L’identité nationale ne serait-elle finalement qu’une notion de l’ordre de l’imaginaire ? La vraie question de ce soir pourrait-elle être ceci : "Est-ce que nous revendiquons l’appartenance à la France ?" Si la réponse est oui, alors c’est que nous considérons concrètement que c’est un lieu où il fait plutôt bon vivre et qui nous apporte beaucoup, en dépit des problèmes qui nous entourent. L’autre question sous-jacente est de savoir jusqu’à quel point la culture française peut intégrer d’autres cultures, de manière illimitée, au risque de perdre sa spécificité. De ce point de vue, la question est ouverte.

Le débat se conclue par une citation d’Albert Jacquard : "Un Français c’est un homme qui s’intéresse à l’homme en français."

Il est annoncé la date de la prochaine séance qui se tiendra exceptionnellement aux Tanneries d’Amilly, le samedi 10 décembre à partir de 17 heures.

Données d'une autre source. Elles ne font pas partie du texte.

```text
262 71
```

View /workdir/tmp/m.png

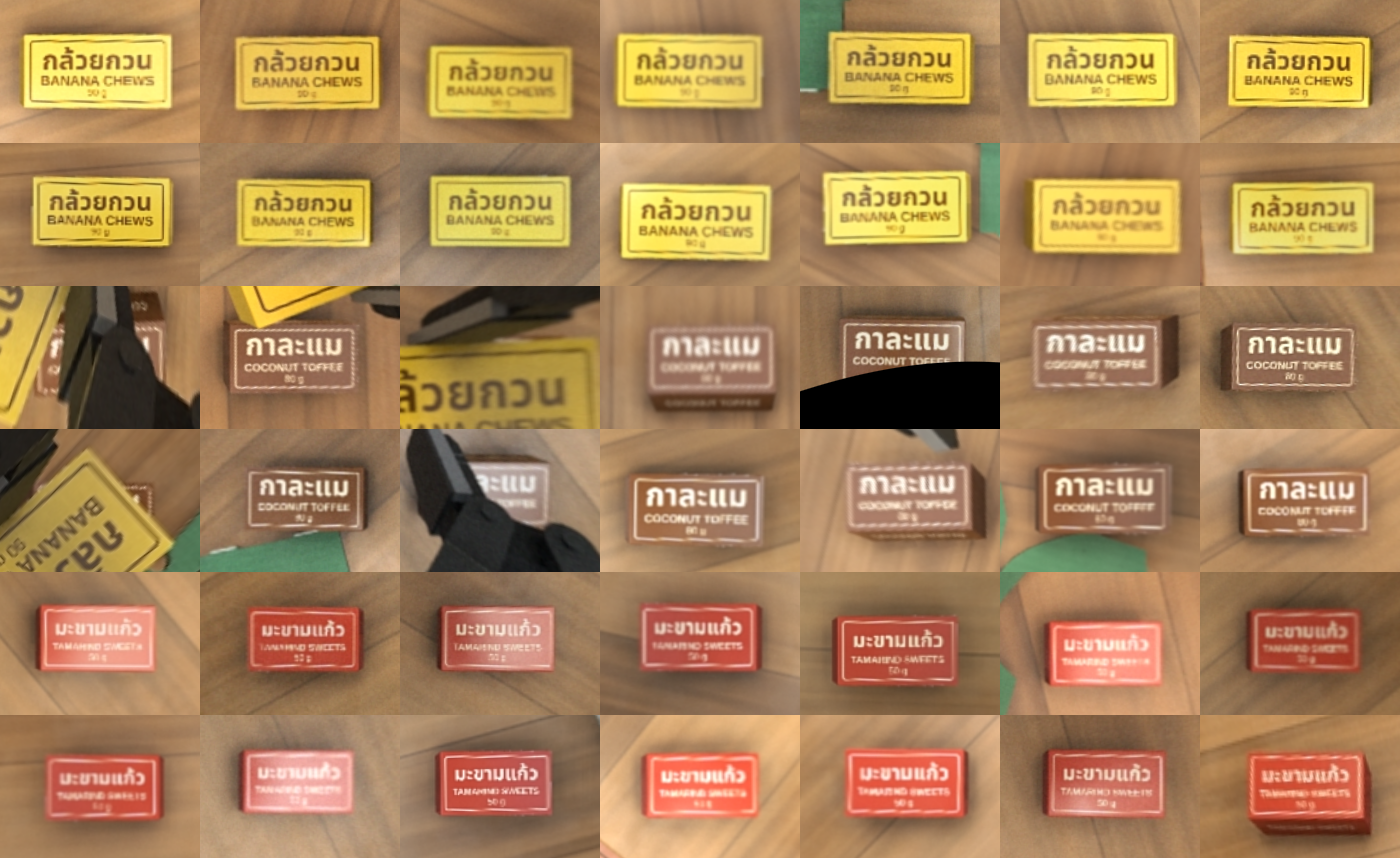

La séance, précédée d’une visite commentée des collections, aura pour thème : "Qu’est-ce qu’une œuvre d’art ? » Les participants passent au vote de la séance suivante, le vendredi 20 janvier 2017, à la Brasserie du Centre commercial de la Chaussée. Trois sujets sont proposés : "Présent, attrape-moi si tu peux", "L’échec : tomber, se relever" et "La nature a-t-elle tous les droits ?" C’est le sujet "L’échec : tomber, se relever" qui est choisi par les participants.